Al igual que en el caso del PRI mexicano, la perpetuación en el poder del PAP se debería al absoluto control de las elecciones, pero no sobre la base de algo tan básico y pueril como “cambiar los resultados”, sino debido al manejo de las instituciones, las que son manipuladas con algo de trampa. Son muchas las argucias que se han ensayado para explicar el actuar del PAP en el gobierno, pero quiero rescatar únicamente tres: el gobierno ejerce un fuerte control sobre los medios (la prestigiosa agencia Freedom House ha categorizado a Singapur como un caso de “Prensa No Libre”, la peor categoría); existe un complejo sistema electoral que hace que la oposición, con un 40% de los votos, apenas cuente con 6 de 99 sillas en el Parlamento; y no contento con ello, el gobierno controla a la minoría, manteniéndola dividida en diversos movimientos políticos: hay casi 40 partidos constituidos, y se suele ridiculizar que en Singapur es más fácil armar un partido político que sacar licencia de conducir.

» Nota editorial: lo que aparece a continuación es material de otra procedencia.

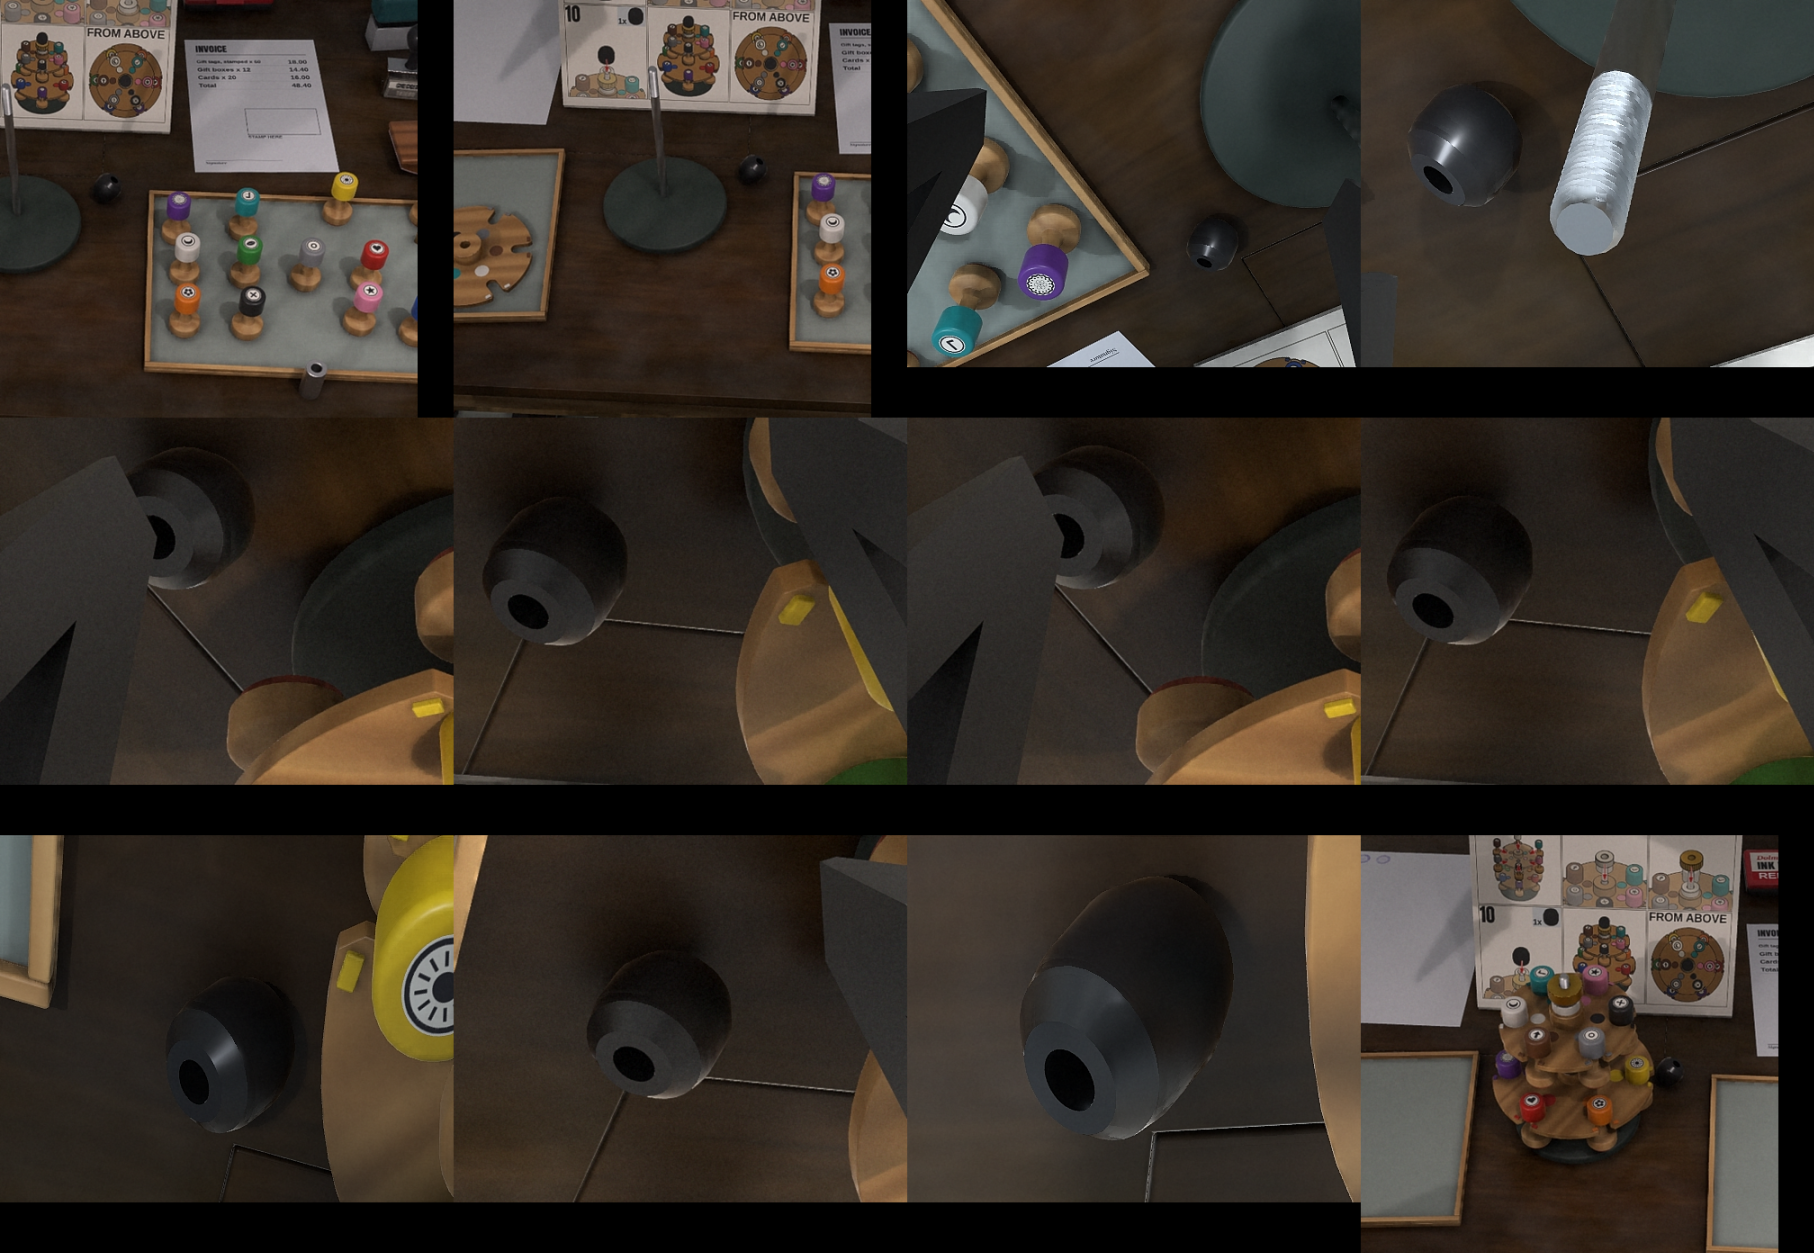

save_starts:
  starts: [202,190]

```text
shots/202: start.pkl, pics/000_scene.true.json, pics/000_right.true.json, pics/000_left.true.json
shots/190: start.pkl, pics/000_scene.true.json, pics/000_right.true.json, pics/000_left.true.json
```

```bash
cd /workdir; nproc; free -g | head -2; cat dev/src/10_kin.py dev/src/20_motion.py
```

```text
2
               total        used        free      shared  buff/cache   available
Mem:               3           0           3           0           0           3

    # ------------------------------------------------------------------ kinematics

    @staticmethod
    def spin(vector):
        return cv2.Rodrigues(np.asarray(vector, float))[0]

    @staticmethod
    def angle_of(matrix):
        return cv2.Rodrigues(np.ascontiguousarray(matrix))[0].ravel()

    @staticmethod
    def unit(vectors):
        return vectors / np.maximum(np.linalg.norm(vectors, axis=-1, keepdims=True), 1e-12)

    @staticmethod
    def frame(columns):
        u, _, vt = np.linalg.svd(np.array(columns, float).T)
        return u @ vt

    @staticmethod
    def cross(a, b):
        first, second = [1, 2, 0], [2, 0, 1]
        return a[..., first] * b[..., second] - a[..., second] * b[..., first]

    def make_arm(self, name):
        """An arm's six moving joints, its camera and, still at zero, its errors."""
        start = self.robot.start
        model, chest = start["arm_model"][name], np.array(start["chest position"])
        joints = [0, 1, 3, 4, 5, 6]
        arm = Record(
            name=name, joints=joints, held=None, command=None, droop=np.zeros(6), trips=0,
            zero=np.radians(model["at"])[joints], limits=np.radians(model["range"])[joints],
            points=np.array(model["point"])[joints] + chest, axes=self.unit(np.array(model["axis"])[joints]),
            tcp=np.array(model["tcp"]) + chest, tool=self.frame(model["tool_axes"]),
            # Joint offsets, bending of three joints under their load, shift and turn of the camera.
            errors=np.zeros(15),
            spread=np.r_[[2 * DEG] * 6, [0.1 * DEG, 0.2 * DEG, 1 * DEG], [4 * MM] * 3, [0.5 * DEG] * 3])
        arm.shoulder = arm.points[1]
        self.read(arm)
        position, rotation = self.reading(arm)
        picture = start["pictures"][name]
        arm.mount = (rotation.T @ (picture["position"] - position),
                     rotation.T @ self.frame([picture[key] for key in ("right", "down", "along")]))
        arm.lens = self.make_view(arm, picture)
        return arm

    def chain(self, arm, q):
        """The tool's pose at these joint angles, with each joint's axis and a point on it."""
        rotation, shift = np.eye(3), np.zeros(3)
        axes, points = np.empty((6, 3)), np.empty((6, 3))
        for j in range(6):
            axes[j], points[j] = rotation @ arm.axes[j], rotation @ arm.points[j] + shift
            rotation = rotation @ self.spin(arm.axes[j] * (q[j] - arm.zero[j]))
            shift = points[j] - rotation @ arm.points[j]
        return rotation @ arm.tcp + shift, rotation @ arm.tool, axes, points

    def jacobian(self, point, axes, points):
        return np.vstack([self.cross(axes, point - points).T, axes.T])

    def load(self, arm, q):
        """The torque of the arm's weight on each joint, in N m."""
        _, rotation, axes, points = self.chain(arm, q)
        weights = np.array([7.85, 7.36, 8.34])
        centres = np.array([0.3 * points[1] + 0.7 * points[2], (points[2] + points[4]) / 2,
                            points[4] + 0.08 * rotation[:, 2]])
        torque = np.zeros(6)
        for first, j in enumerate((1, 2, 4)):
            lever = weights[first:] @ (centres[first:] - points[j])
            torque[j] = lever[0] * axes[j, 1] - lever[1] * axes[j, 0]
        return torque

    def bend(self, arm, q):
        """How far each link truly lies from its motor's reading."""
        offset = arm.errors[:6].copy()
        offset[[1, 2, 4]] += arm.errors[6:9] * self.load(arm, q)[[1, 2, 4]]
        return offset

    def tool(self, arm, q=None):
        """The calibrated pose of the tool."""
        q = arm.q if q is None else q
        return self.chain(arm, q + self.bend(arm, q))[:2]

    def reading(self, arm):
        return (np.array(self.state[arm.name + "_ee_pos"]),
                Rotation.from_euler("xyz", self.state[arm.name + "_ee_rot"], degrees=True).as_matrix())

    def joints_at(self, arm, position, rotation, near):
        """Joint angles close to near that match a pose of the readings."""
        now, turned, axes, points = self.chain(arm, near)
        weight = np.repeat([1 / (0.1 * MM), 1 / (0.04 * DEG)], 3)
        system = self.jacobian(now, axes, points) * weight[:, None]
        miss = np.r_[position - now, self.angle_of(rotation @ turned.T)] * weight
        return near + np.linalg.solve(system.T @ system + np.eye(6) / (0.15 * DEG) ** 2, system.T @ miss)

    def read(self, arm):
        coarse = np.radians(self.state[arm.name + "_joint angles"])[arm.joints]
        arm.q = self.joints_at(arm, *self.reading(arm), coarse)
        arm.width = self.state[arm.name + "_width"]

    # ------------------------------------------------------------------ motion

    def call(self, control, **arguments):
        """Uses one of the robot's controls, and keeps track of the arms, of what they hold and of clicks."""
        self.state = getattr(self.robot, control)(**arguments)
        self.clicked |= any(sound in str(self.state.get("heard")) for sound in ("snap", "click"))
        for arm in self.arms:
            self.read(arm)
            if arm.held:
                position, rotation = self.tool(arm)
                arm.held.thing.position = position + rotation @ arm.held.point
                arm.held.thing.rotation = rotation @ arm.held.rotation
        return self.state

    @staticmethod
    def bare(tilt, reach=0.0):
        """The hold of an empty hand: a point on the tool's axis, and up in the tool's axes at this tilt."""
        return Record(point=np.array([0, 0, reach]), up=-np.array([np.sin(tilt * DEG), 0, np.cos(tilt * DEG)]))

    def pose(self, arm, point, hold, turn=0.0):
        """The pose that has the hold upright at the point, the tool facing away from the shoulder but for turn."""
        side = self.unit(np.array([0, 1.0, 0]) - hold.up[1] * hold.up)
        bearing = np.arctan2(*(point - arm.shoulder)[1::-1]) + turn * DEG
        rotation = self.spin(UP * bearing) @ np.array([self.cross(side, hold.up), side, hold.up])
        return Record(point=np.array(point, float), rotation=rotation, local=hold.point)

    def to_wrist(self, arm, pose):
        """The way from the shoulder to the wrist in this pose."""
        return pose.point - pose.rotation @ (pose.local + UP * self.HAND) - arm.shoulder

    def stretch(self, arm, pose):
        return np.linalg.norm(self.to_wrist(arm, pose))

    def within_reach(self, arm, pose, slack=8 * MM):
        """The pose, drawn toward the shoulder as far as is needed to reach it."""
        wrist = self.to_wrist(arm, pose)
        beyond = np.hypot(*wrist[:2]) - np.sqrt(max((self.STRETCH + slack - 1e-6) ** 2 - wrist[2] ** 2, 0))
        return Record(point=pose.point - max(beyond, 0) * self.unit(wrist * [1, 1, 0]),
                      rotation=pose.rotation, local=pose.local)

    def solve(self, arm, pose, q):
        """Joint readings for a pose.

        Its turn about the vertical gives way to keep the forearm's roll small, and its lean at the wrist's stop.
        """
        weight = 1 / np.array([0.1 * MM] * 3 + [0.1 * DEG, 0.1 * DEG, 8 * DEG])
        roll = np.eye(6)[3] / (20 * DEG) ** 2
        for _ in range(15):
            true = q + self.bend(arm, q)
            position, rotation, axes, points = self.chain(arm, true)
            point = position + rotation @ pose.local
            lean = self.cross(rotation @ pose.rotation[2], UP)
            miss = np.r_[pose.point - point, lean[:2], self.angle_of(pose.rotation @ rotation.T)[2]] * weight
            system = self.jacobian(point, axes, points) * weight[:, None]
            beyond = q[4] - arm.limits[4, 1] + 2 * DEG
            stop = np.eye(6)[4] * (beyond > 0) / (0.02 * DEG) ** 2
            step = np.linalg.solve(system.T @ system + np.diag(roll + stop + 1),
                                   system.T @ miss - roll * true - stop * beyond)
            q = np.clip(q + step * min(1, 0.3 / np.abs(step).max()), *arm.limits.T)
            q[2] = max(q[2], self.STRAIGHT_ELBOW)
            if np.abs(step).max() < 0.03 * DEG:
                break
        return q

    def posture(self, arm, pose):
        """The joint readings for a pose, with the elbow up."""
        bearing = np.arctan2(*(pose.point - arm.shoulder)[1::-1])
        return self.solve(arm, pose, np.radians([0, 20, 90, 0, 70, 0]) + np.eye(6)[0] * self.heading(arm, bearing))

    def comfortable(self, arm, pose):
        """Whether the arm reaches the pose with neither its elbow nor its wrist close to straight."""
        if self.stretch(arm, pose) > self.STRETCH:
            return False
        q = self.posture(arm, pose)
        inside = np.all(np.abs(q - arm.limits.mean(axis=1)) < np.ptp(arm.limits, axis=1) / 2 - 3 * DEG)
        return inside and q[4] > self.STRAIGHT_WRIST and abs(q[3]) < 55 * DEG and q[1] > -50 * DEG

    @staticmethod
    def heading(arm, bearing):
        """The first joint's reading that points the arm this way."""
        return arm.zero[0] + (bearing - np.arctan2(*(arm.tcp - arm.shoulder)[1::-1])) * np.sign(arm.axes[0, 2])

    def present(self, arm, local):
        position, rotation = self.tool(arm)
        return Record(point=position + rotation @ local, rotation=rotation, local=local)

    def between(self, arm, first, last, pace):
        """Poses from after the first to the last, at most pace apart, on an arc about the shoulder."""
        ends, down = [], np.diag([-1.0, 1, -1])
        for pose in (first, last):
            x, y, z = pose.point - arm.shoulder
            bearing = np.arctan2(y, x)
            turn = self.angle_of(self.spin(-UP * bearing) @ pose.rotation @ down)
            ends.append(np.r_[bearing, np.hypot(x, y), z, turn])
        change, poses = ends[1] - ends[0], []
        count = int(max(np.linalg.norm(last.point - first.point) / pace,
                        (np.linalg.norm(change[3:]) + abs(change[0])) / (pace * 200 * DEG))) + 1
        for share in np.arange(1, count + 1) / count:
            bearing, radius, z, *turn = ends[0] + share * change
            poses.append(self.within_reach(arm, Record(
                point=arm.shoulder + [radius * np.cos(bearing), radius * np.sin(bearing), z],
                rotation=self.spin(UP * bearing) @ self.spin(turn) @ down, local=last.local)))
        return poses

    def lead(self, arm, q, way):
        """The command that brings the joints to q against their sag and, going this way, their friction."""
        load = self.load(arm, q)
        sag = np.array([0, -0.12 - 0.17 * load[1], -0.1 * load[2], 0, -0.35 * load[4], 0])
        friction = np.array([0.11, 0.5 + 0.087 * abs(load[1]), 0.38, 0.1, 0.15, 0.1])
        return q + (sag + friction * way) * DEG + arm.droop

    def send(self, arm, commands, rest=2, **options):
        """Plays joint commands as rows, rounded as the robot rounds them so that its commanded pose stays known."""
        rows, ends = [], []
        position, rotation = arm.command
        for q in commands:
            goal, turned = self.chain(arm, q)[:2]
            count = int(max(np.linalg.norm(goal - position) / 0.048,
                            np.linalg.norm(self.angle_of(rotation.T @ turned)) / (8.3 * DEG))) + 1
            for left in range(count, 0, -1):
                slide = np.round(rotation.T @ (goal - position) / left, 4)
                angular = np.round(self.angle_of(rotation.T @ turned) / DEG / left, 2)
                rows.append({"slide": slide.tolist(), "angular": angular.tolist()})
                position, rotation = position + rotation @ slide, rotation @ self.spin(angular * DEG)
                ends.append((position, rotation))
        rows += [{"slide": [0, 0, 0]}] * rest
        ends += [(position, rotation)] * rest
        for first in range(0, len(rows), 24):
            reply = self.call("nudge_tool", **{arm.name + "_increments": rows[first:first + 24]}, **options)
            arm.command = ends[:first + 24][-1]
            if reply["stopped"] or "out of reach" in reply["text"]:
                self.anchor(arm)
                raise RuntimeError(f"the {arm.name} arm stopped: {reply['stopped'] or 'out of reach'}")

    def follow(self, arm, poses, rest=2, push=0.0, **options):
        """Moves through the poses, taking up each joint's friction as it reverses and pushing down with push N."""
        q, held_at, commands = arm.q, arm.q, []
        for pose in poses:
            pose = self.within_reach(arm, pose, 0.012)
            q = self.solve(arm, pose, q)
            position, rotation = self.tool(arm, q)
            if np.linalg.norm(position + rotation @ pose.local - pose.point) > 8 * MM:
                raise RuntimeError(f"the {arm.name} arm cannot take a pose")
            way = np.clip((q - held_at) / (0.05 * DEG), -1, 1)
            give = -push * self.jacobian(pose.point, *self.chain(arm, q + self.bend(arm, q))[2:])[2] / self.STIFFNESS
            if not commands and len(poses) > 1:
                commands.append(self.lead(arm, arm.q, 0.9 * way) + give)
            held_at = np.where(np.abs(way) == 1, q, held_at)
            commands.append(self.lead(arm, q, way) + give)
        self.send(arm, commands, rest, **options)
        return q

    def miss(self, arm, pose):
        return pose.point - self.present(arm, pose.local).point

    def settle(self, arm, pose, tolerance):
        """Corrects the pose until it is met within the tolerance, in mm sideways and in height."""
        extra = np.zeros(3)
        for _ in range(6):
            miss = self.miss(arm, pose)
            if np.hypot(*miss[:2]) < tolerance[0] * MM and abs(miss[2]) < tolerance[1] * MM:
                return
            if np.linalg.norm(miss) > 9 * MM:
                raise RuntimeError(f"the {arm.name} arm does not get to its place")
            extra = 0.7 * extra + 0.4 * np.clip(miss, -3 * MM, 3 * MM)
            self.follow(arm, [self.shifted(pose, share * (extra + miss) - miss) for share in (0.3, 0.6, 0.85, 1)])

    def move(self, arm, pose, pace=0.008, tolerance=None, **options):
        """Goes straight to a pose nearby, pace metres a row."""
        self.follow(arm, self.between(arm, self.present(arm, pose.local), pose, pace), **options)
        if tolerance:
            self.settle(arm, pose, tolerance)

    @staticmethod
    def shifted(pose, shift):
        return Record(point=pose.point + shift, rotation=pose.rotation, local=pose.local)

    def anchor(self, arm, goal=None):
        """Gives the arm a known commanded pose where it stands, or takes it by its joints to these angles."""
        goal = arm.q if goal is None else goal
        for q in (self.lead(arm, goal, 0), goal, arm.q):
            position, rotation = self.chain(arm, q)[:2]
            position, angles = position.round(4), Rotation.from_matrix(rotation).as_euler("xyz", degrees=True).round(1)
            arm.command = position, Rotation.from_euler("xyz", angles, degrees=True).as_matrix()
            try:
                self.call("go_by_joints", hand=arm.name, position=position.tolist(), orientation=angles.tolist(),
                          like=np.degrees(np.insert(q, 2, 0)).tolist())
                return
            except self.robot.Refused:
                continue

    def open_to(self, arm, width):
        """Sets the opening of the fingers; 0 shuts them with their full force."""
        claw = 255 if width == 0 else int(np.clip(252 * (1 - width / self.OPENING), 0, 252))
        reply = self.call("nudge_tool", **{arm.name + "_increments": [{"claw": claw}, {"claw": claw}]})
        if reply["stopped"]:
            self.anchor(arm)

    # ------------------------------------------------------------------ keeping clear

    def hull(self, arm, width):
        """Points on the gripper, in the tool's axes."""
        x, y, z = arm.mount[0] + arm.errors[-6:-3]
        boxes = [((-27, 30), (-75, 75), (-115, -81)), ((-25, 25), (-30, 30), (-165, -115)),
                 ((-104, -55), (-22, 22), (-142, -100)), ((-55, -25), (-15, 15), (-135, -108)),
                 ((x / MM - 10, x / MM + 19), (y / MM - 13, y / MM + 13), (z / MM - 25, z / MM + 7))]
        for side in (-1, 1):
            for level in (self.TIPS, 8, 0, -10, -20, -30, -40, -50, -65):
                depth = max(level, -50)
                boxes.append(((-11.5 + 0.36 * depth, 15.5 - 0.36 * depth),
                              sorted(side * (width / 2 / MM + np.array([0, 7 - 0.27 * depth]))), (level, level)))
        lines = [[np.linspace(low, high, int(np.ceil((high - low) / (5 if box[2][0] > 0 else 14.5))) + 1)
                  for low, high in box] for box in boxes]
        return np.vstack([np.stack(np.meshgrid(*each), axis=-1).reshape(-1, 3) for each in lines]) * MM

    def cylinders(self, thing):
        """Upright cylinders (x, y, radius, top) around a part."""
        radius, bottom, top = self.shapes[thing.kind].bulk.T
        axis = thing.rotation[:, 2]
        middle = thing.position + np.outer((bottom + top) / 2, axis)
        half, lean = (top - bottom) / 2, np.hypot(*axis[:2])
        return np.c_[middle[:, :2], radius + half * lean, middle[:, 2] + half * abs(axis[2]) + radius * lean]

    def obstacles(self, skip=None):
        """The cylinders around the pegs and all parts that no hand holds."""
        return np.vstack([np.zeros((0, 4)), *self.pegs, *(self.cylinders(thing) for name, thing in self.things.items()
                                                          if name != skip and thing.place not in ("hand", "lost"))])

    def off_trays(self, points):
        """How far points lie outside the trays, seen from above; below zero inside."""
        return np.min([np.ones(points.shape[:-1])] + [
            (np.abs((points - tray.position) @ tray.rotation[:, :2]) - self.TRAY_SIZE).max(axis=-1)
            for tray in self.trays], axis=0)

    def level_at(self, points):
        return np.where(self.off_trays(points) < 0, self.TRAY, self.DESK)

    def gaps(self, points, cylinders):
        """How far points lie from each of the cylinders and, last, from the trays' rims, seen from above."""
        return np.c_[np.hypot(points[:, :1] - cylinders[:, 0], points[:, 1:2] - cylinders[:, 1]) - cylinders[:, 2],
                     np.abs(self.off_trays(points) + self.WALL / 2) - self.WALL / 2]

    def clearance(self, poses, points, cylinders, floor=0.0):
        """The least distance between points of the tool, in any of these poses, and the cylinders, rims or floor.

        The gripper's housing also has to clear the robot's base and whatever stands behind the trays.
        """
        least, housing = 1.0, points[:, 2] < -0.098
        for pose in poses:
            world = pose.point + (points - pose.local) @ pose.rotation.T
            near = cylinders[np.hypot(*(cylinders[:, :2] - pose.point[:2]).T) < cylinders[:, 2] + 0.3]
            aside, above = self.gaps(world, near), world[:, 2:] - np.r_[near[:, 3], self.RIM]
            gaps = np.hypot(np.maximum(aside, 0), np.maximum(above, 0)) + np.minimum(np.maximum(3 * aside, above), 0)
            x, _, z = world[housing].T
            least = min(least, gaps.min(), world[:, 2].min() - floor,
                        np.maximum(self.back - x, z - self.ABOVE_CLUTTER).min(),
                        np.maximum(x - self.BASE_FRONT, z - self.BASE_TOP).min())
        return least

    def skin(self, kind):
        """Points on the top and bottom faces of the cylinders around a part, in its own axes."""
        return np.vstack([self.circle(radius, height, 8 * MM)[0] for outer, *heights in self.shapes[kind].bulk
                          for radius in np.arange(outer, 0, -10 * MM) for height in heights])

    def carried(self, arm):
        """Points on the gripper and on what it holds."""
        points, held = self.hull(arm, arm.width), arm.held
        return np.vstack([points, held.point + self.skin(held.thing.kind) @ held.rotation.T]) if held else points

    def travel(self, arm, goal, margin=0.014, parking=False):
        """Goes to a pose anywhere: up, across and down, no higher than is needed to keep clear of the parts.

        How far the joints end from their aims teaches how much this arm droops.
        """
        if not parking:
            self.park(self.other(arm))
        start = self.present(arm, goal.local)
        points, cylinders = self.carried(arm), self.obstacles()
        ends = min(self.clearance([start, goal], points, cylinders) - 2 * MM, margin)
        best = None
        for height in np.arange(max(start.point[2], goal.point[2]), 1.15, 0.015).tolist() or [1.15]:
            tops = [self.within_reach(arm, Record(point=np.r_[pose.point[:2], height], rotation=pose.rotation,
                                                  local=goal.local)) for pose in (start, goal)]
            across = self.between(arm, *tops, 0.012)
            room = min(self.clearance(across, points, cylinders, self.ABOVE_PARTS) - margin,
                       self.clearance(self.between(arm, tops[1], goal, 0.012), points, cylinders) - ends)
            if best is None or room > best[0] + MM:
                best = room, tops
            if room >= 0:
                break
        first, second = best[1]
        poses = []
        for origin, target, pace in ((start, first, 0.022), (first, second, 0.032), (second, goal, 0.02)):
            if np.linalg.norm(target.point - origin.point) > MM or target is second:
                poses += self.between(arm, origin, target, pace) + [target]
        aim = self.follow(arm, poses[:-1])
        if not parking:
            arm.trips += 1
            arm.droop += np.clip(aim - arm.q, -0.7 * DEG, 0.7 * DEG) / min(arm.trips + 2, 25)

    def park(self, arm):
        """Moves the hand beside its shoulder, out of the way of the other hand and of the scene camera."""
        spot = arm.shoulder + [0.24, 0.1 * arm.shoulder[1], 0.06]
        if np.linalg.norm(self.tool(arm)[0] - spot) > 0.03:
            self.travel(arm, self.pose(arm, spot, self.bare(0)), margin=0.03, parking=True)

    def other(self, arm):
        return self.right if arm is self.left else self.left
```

Esta facilidad para crear agrupaciones y agendas paralelas -por ejemplo, hay dos partidos laboristas, por peleas internas- es caldo de cultivo para la emergencia de egos y discordias, los que le han permitido al PAP ejercer su hegemonía de forma indeleble. “Divide para gobernar” reza el conocido cliché, y estos asiáticos lo han entendido muy bien.

El caso de Singapur es relevante para el Chile post-binominal. La conjunción de distritos con magnitudes electorales grandes (es decir, que eligen a 6 u 8 diputados y que pueden presentar hasta 9 candidatos) más la disminución de los requisitos para fundar nuevos partidos, hace pensar en posibles atomizaciones como las vistas en Singapur: si mi partido no me da el espacio, mejor armo uno nuevo y me presento a las elecciones. Eso suena muy atractivo en una primera lectura pero, a la larga, puede significar la irrupción de liderazgos populistas, testarudos, con pocas ganas de coexistir o ponerse de acuerdo en proyectos comunes. Y, probablemente, con pocas chances de tener representación parlamentaria o algún grado de influencia.

Ante esto la clave es una sola: unidad. La oposición chilena, especialmente la centroderecha -que cuenta con un apoyo no menor considerando las elecciones de los últimos 10 o 15 años-, no debe caer en el canto de sirenas que sugiere la atomización en nuevos referentes políticos. En este sentido, la idea de un partido único de centroderecha, propuesta por el senador Andrés Allamand, es interesante y debe ser estudiada en profundidad. Y si, pese a todo, surgen nuevos partidos o movimientos en la centroderecha, es imperativo que se encuadren bajo una sola coalición que no sólo les permita enfrentar elecciones de manera satisfactoria, sino que además otorgue directrices y encause proyectos comunes en los períodos no-eleccionarios. De esta manera la centroderecha podrá hacer frente a los recientes cambios institucionales de forma apropiada y exitosa. Algo que no sucede en Singapur.

 

Roberto Munita, Abogado y Master en Sociología. Estudiante Master in Political Management, George Washington University.